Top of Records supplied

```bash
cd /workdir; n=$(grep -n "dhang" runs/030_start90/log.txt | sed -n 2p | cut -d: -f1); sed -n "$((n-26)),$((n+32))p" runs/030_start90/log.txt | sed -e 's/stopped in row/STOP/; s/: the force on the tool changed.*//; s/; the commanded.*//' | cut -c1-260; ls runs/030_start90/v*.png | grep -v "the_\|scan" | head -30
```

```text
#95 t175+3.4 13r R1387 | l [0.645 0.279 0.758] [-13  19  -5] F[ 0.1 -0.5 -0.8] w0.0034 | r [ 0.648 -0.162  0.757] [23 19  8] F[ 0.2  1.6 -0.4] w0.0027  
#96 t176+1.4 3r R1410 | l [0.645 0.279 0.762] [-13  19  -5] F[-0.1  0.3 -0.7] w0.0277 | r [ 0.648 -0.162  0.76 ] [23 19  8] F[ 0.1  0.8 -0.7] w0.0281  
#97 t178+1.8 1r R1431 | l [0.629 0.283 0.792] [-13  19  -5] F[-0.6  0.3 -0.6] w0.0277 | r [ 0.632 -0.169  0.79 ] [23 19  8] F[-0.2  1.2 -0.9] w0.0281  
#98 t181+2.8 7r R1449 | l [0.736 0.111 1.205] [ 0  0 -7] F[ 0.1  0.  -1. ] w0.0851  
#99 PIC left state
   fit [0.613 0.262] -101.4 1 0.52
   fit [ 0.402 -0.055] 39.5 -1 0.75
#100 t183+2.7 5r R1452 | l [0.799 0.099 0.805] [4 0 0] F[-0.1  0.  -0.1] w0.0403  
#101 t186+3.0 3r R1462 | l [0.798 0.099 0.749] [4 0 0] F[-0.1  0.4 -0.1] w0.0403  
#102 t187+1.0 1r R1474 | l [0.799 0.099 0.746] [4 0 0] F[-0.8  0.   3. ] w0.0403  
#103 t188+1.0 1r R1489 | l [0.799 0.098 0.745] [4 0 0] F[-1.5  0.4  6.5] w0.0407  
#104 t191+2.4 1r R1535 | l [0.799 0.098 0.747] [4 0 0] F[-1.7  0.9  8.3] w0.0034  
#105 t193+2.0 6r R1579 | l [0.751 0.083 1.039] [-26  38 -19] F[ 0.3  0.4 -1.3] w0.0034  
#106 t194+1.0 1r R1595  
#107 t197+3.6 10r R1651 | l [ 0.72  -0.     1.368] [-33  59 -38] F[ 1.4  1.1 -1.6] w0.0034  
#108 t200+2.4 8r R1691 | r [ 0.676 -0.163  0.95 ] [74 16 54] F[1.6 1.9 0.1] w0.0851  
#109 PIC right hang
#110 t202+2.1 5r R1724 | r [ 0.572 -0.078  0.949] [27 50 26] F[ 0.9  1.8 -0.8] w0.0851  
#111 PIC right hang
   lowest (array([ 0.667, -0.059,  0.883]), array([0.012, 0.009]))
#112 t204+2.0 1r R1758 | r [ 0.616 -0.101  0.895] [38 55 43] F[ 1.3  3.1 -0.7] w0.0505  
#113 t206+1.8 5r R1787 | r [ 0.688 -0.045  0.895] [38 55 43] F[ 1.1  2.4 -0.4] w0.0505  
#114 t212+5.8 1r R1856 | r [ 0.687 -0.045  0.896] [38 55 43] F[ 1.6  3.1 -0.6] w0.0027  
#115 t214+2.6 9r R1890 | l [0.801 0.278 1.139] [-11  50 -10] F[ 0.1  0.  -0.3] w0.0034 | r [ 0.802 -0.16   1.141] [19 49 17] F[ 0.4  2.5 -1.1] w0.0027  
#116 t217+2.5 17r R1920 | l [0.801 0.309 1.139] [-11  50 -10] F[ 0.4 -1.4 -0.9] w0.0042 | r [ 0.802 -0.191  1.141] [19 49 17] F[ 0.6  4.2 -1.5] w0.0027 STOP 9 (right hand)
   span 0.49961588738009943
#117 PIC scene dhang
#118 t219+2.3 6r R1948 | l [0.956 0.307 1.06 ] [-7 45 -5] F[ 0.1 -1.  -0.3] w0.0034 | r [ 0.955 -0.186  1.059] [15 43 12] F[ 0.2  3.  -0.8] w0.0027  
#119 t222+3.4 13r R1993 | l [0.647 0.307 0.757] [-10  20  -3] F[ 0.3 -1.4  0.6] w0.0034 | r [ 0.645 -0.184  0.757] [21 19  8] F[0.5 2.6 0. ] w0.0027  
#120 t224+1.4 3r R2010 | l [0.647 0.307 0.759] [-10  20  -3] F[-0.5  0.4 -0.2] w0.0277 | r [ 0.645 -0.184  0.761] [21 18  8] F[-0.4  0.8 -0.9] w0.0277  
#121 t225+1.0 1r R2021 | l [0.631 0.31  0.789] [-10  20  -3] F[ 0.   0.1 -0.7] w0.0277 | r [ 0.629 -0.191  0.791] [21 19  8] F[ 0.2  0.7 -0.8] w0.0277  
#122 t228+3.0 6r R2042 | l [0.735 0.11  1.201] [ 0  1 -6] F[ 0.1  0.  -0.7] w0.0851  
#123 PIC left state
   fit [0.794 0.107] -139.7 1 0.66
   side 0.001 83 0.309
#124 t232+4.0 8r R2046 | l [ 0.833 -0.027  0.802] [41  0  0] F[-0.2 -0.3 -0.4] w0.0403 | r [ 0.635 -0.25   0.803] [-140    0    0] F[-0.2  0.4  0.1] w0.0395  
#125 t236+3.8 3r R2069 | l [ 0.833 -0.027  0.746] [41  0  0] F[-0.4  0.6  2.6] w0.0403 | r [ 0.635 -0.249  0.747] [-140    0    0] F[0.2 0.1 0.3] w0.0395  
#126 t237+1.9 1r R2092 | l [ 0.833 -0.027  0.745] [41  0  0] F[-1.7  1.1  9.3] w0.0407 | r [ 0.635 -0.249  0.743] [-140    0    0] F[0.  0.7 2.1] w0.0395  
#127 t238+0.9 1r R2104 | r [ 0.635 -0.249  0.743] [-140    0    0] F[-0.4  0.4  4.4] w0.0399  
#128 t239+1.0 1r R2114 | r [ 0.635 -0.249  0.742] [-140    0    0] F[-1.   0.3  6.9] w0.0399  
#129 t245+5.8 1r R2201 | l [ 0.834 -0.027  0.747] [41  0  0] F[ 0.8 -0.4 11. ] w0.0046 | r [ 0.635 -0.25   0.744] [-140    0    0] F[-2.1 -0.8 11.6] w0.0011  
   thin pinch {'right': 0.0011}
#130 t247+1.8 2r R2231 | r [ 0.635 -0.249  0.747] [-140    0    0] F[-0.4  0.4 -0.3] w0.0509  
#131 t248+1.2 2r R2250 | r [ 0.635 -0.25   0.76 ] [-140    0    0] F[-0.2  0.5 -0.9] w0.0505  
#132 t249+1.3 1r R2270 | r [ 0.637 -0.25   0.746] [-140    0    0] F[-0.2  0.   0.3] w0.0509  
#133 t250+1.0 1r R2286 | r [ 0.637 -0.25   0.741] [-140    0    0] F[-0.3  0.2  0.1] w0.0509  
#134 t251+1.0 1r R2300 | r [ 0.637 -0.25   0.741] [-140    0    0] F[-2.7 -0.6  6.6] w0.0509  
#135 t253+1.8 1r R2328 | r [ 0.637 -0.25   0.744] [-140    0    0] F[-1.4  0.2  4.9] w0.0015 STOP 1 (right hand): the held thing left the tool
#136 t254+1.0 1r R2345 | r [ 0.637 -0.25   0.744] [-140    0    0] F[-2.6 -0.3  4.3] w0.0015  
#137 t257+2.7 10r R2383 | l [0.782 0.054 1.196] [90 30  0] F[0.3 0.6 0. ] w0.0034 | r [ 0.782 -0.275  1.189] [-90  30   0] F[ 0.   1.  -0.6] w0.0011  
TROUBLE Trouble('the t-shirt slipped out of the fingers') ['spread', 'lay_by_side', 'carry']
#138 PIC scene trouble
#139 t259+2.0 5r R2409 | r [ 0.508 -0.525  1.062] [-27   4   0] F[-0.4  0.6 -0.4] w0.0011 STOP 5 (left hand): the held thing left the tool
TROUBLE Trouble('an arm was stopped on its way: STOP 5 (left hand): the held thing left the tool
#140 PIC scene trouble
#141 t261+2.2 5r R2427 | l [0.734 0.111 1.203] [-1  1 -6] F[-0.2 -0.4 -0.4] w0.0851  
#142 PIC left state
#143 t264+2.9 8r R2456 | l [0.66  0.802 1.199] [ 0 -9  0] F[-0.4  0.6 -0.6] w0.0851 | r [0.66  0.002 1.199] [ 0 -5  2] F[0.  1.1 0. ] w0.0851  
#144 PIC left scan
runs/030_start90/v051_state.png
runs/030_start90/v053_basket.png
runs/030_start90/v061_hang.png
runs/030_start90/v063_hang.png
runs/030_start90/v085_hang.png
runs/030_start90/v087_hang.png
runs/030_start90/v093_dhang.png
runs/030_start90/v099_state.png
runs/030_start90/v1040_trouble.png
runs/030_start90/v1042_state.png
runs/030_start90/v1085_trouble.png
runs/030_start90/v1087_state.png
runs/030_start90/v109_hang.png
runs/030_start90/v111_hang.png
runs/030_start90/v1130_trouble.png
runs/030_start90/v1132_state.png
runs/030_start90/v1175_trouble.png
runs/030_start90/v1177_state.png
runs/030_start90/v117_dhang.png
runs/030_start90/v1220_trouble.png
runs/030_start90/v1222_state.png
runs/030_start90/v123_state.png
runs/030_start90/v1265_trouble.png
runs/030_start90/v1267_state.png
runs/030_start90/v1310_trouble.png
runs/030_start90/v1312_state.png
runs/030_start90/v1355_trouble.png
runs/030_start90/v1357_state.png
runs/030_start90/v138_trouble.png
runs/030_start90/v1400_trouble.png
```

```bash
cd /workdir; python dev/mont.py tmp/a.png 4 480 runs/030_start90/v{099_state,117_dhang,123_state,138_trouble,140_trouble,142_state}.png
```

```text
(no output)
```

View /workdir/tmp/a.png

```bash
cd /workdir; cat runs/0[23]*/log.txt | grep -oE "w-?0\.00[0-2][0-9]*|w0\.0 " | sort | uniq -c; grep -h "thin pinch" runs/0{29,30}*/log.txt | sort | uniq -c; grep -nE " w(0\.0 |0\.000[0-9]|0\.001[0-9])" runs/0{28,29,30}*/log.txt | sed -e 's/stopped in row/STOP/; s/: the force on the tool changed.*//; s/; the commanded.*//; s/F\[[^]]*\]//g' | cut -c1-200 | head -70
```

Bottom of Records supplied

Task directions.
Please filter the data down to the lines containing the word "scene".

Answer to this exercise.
#117 PIC scene dhang
#138 PIC scene trouble
#140 PIC scene trouble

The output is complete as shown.